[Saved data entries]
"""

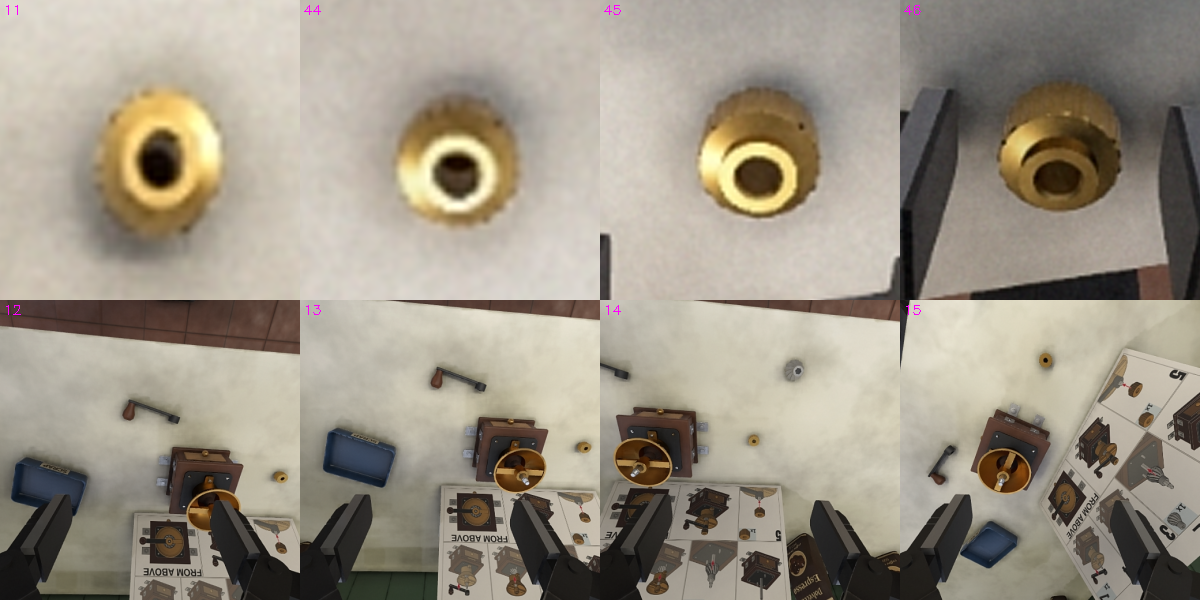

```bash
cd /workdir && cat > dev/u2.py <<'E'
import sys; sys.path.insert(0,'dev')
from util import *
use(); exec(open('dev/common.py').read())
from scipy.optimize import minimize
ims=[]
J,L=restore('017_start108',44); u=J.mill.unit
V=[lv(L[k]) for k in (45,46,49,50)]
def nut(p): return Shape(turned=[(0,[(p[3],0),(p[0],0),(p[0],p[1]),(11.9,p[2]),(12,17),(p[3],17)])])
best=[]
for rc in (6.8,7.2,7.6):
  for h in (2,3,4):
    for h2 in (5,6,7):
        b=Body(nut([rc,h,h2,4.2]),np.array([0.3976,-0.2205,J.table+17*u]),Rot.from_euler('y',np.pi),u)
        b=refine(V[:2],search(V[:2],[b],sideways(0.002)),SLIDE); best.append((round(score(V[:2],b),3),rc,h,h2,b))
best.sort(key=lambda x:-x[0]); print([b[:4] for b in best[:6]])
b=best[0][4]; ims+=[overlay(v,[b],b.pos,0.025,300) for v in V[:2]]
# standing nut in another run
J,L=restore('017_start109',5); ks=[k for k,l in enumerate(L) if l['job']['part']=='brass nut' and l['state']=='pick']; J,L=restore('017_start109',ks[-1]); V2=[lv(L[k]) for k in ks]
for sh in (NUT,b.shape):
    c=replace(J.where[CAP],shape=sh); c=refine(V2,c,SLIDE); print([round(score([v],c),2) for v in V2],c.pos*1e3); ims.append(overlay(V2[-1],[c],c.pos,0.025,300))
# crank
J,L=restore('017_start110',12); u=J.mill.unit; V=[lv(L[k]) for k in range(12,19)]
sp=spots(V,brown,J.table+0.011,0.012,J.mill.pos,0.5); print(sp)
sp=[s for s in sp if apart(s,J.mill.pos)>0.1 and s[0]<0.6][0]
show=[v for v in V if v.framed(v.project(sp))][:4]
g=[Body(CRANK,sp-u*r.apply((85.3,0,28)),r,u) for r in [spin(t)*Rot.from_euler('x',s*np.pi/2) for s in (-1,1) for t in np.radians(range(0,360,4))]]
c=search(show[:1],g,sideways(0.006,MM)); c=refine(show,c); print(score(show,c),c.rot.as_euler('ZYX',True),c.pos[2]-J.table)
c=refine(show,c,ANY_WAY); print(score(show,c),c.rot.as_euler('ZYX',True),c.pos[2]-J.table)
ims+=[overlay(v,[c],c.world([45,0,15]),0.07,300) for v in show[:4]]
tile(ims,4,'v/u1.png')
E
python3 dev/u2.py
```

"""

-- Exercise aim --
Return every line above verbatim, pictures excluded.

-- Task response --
```bash
cd /workdir && cat > dev/u2.py <<'E'
import sys; sys.path.insert(0,'dev')
from util import *
use(); exec(open('dev/common.py').read())
from scipy.optimize import minimize
ims=[]
J,L=restore('017_start108',44); u=J.mill.unit
V=[lv(L[k]) for k in (45,46,49,50)]
def nut(p): return Shape(turned=[(0,[(p[3],0),(p[0],0),(p[0],p[1]),(11.9,p[2]),(12,17),(p[3],17)])])
best=[]
for rc in (6.8,7.2,7.6):
  for h in (2,3,4):
    for h2 in (5,6,7):
        b=Body(nut([rc,h,h2,4.2]),np.array([0.3976,-0.2205,J.table+17*u]),Rot.from_euler('y',np.pi),u)
        b=refine(V[:2],search(V[:2],[b],sideways(0.002)),SLIDE); best.append((round(score(V[:2],b),3),rc,h,h2,b))
best.sort(key=lambda x:-x[0]); print([b[:4] for b in best[:6]])
b=best[0][4]; ims+=[overlay(v,[b],b.pos,0.025,300) for v in V[:2]]
# standing nut in another run
J,L=restore('017_start109',5); ks=[k for k,l in enumerate(L) if l['job']['part']=='brass nut' and l['state']=='pick']; J,L=restore('017_start109',ks[-1]); V2=[lv(L[k]) for k in ks]
for sh in (NUT,b.shape):
    c=replace(J.where[CAP],shape=sh); c=refine(V2,c,SLIDE); print([round(score([v],c),2) for v in V2],c.pos*1e3); ims.append(overlay(V2[-1],[c],c.pos,0.025,300))
# crank
J,L=restore('017_start110',12); u=J.mill.unit; V=[lv(L[k]) for k in range(12,19)]
sp=spots(V,brown,J.table+0.011,0.012,J.mill.pos,0.5); print(sp)
sp=[s for s in sp if apart(s,J.mill.pos)>0.1 and s[0]<0.6][0]
show=[v for v in V if v.framed(v.project(sp))][:4]
g=[Body(CRANK,sp-u*r.apply((85.3,0,28)),r,u) for r in [spin(t)*Rot.from_euler('x',s*np.pi/2) for s in (-1,1) for t in np.radians(range(0,360,4))]]
c=search(show[:1],g,sideways(0.006,MM)); c=refine(show,c); print(score(show,c),c.rot.as_euler('ZYX',True),c.pos[2]-J.table)
c=refine(show,c,ANY_WAY); print(score(show,c),c.rot.as_euler('ZYX',True),c.pos[2]-J.table)
ims+=[overlay(v,[c],c.world([45,0,15]),0.07,300) for v in show[:4]]
tile(ims,4,'v/u1.png')
E
python3 dev/u2.py
```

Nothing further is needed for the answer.